Accenture developed and delivered a personalization engine with the Databricks platform to build, train, test, validate and deploy models at scale, across tens of millions of customers, billions of offers, and tens of thousands of products. An automated ML model deployment process and modernized AI pipeline were also deployed. The result was substantially reduced DevOps time and effort in deploying models, and the business was able to achieve an estimated 20% higher margin for pilot retail locations.
What are the technical building blocks for industrial ML?
Leveraging established building blocks by partnering with established experts—such as in the two cases outlined above—accelerates both the build and deployment of these types of programs, which can be iterated, incrementally scaled and applied to deliver increasingly complex business outcomes.
To help its clients build and operate these ML applications, Accenture has partnered with Databricks. Accenture is leveraging Databricks’ platform to establish the key technical foundation needed to address three core areas of industrial ML: collaboration, data dependency and deployment (Figure 2).
Databricks’ Unified Analytics Data Platform enables key technical components for each of the three fundamental areas, and Accenture has developed a set of additional technical components that co-exist and integrate with the Databricks platform.
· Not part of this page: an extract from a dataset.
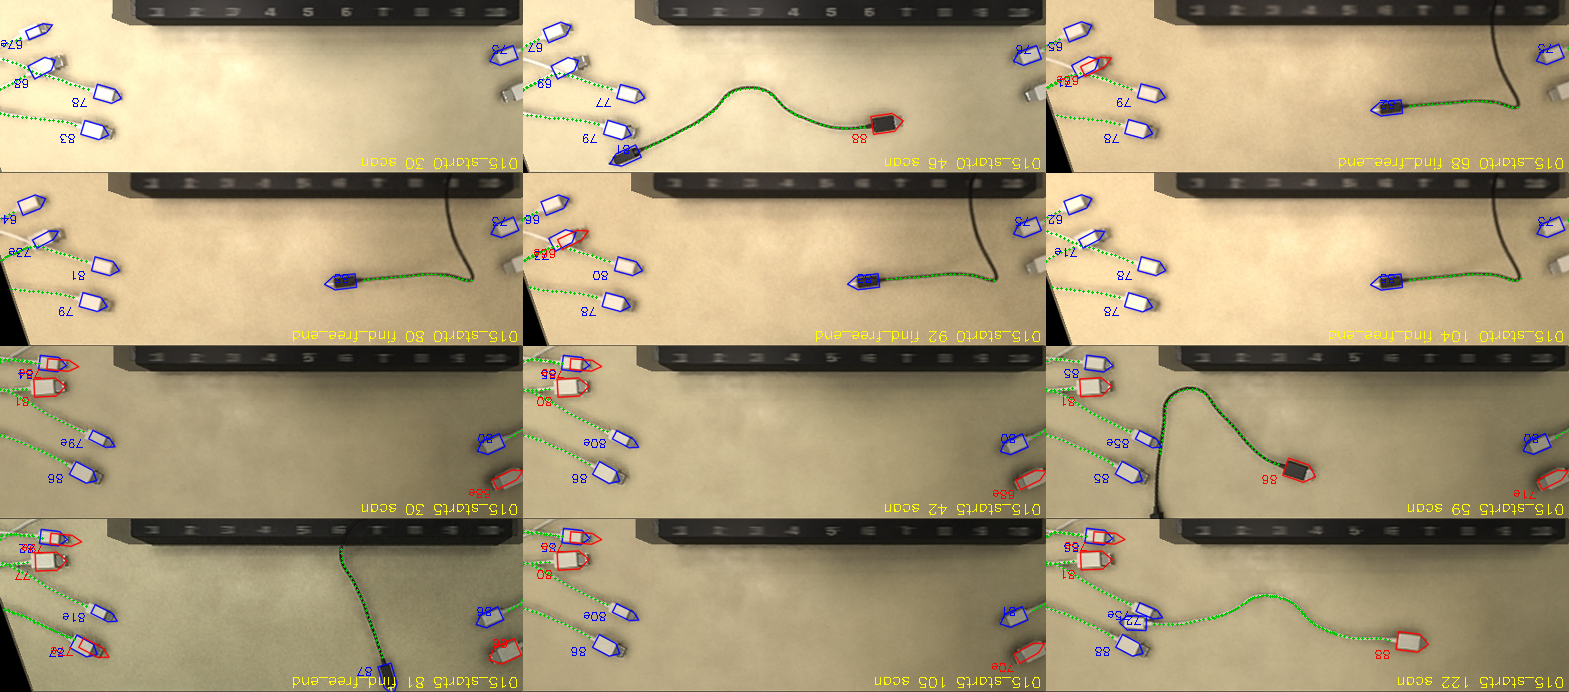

This also includes a package of reusable components, which accelerate collaboration, improve understanding of data and streamline operational deployments.
Ultimately, the objective of this partnership was to streamline the methodologies that have been proven successful for large-scale deployment.
Figure 2: Collaboration, data dependency and deployment
Based on extensive implementation experience, we know organizations that are industrializing ML development and deployment are addressing the three fundamental areas that we address here:
Comprehensive collaboration of analytics communities across organization boundaries, managing and sharing features and models, is key to success. As a collaborative environment, Databricks Workspaces provides a space in which data engineers and data scientists can jointly explore datasets, build models iteratively and execute experiments and data pipelines. MLflow is a key component and open source project from Databricks to collaborate across the ML lifecycle from experimentation to deployment and allows users to track model performance, versions and reproducible results.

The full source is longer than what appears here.